En esa senda, el comisario Rodolfo Sandoz supo, por medio de conductos confidenciales, que un colono vecino llamado José Airaldi tenía en su poder un documento firmado por José Giacosa. Luego de detenerlo e interrogarlo, Airaldi confesó que hacía seis años, al presidir una mesa electoral, en las que Giacosa fuera fiscal, le hizo firmar un papel en blanco y este lo firmó. Airaldi lo guardó en secreto con la idea de sacarle provecho en algún momento.
Según su plan, una vez asesinado Giacosa y toda su familia, se podía reclamar bienes con aquella firma. Le faltaba solamente los secuaces que ejecutarán el siniestro plan. Coincidió con esta macabra idea, un viejo amigo de Airaldi, Pedro “el Indio” Aranda, un entrerriano domiciliado en Diamante.
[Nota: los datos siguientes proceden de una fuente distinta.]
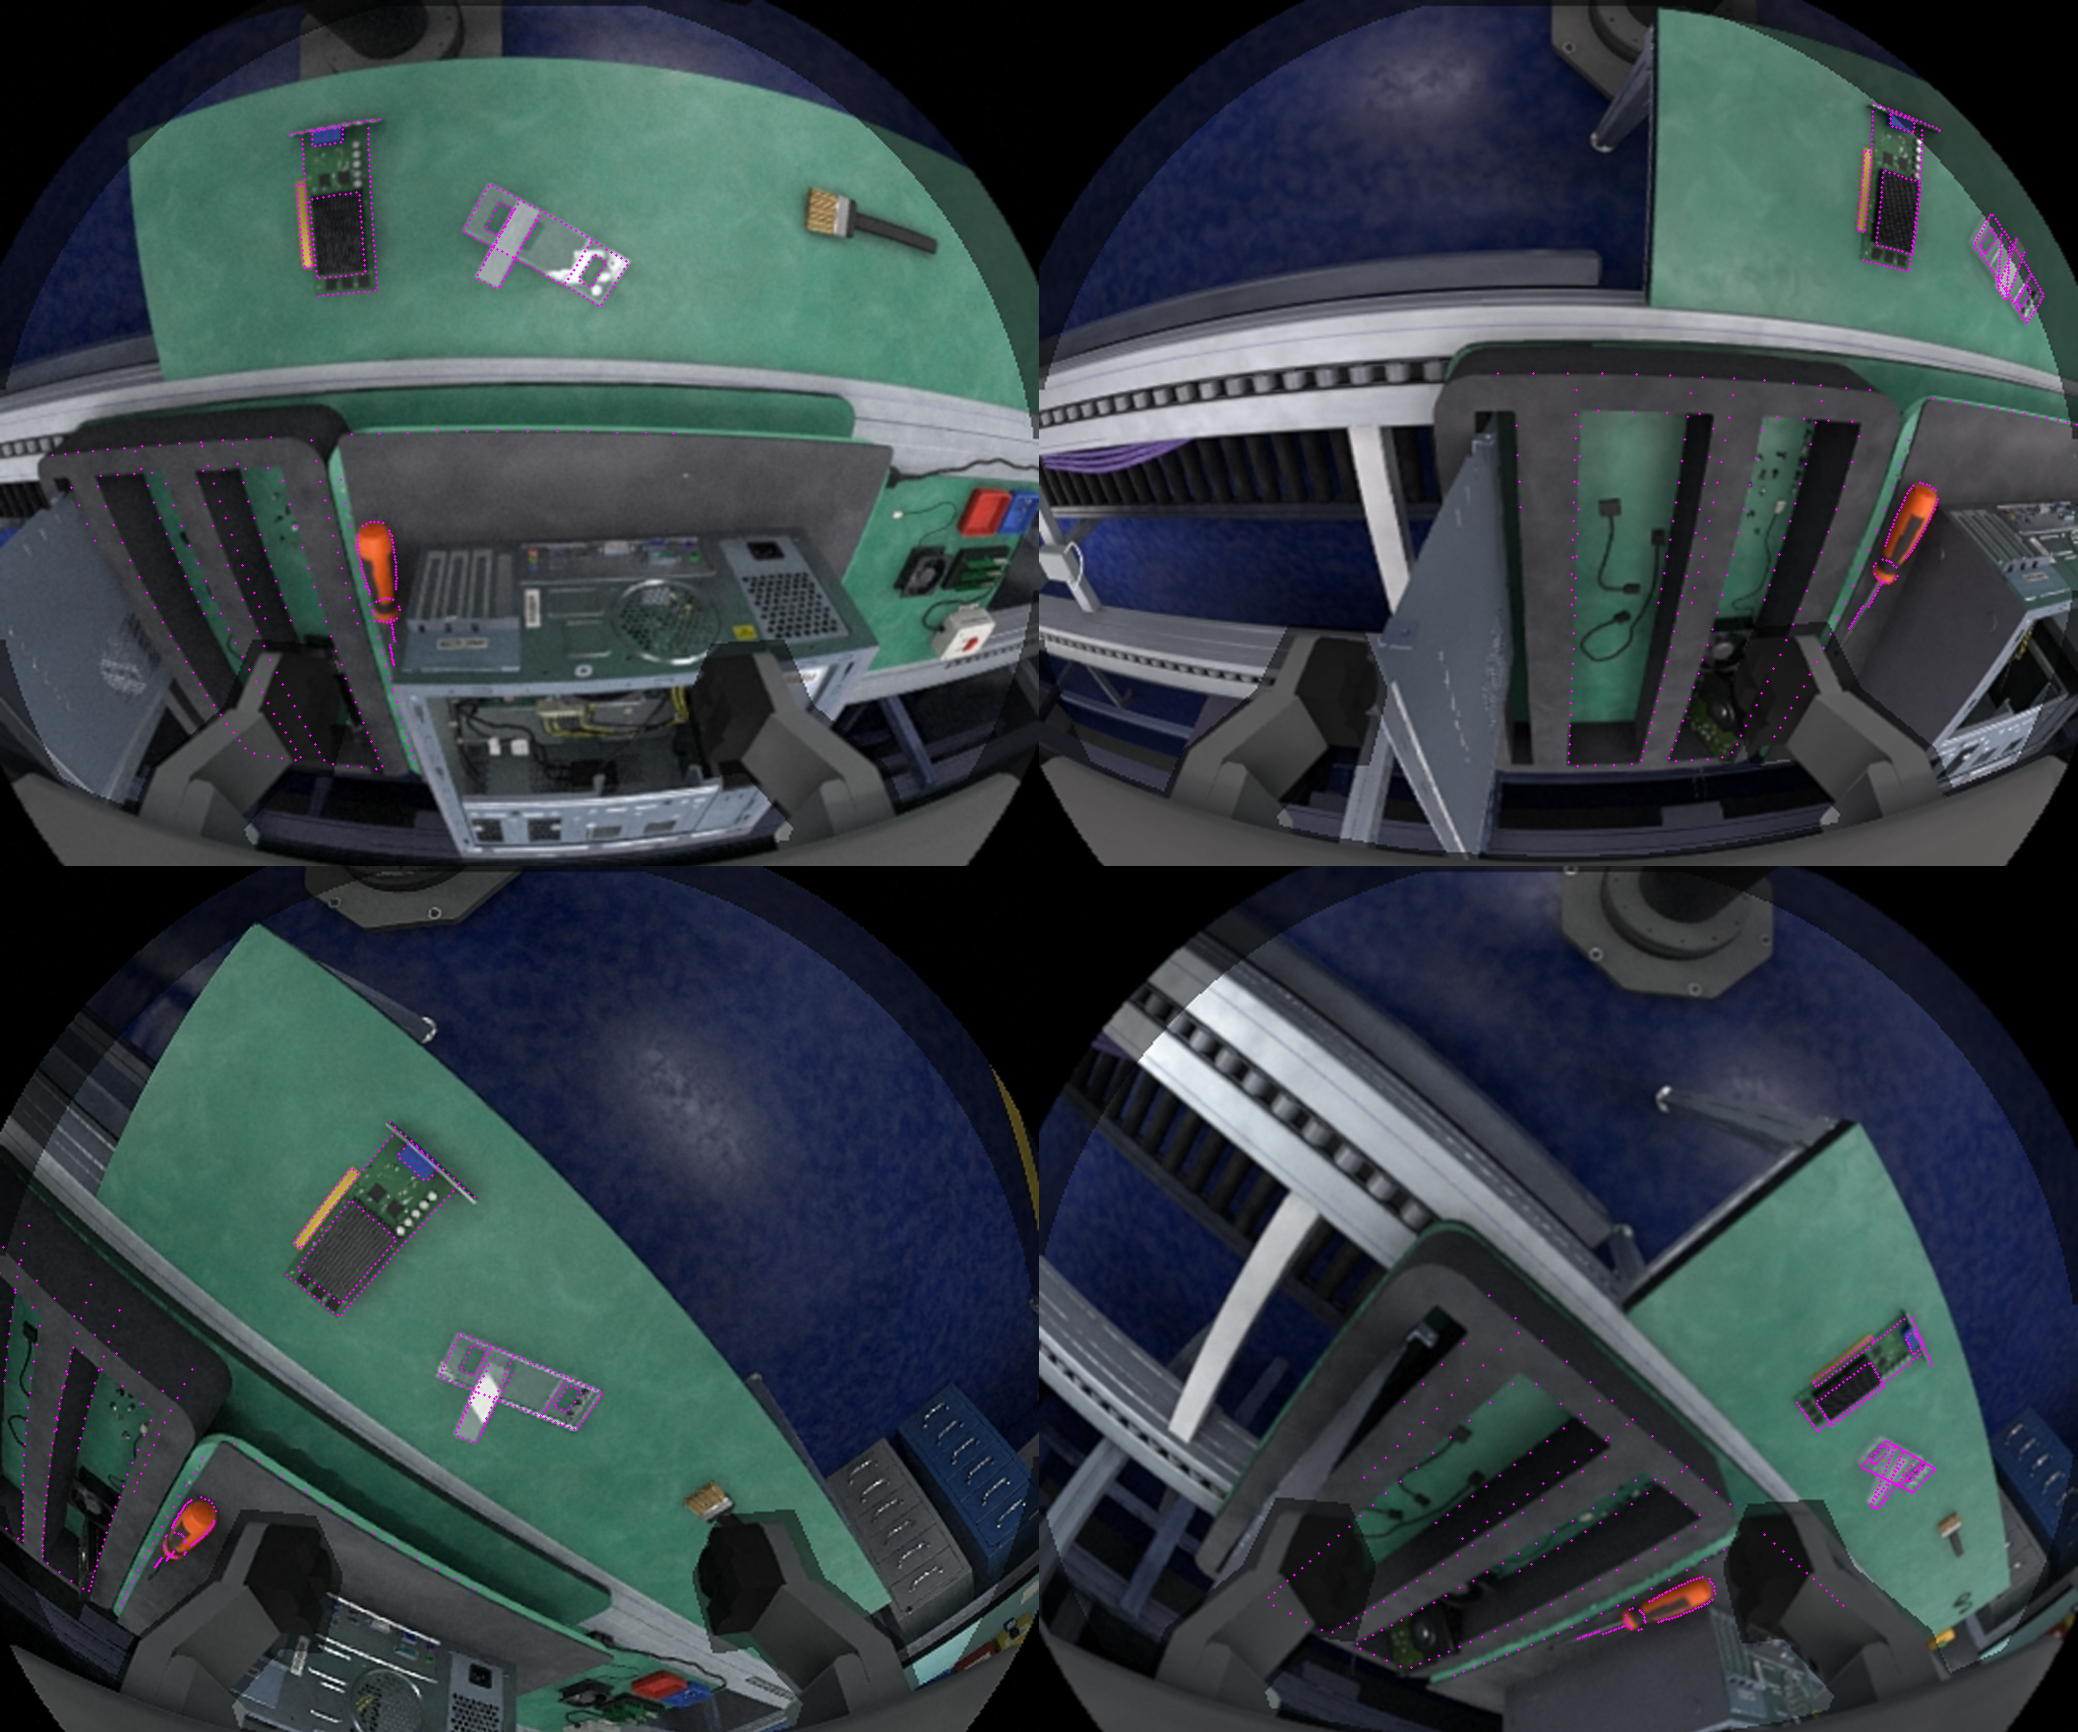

Trató enseguida con él y su compañero, Luis Emilio Maidana a quien Aranda había conocido en la cárcel unos años antes.
Los tres se pusieron de acuerdo, y esperaron el momento oportuno, reuniéndose diariamente en un paso a nivel en donde Airaldi les llevaba alimento permitiéndoles pernoctar en una parva cercana, mientras tanto, la ocasión para cometer el crimen llegaría.
Finalmente, luego de consumado el hecho, Aranda y Maidana, se dieron a la fuga. A una semana y media fueron encontrados por la policía en Puerto Gaboto.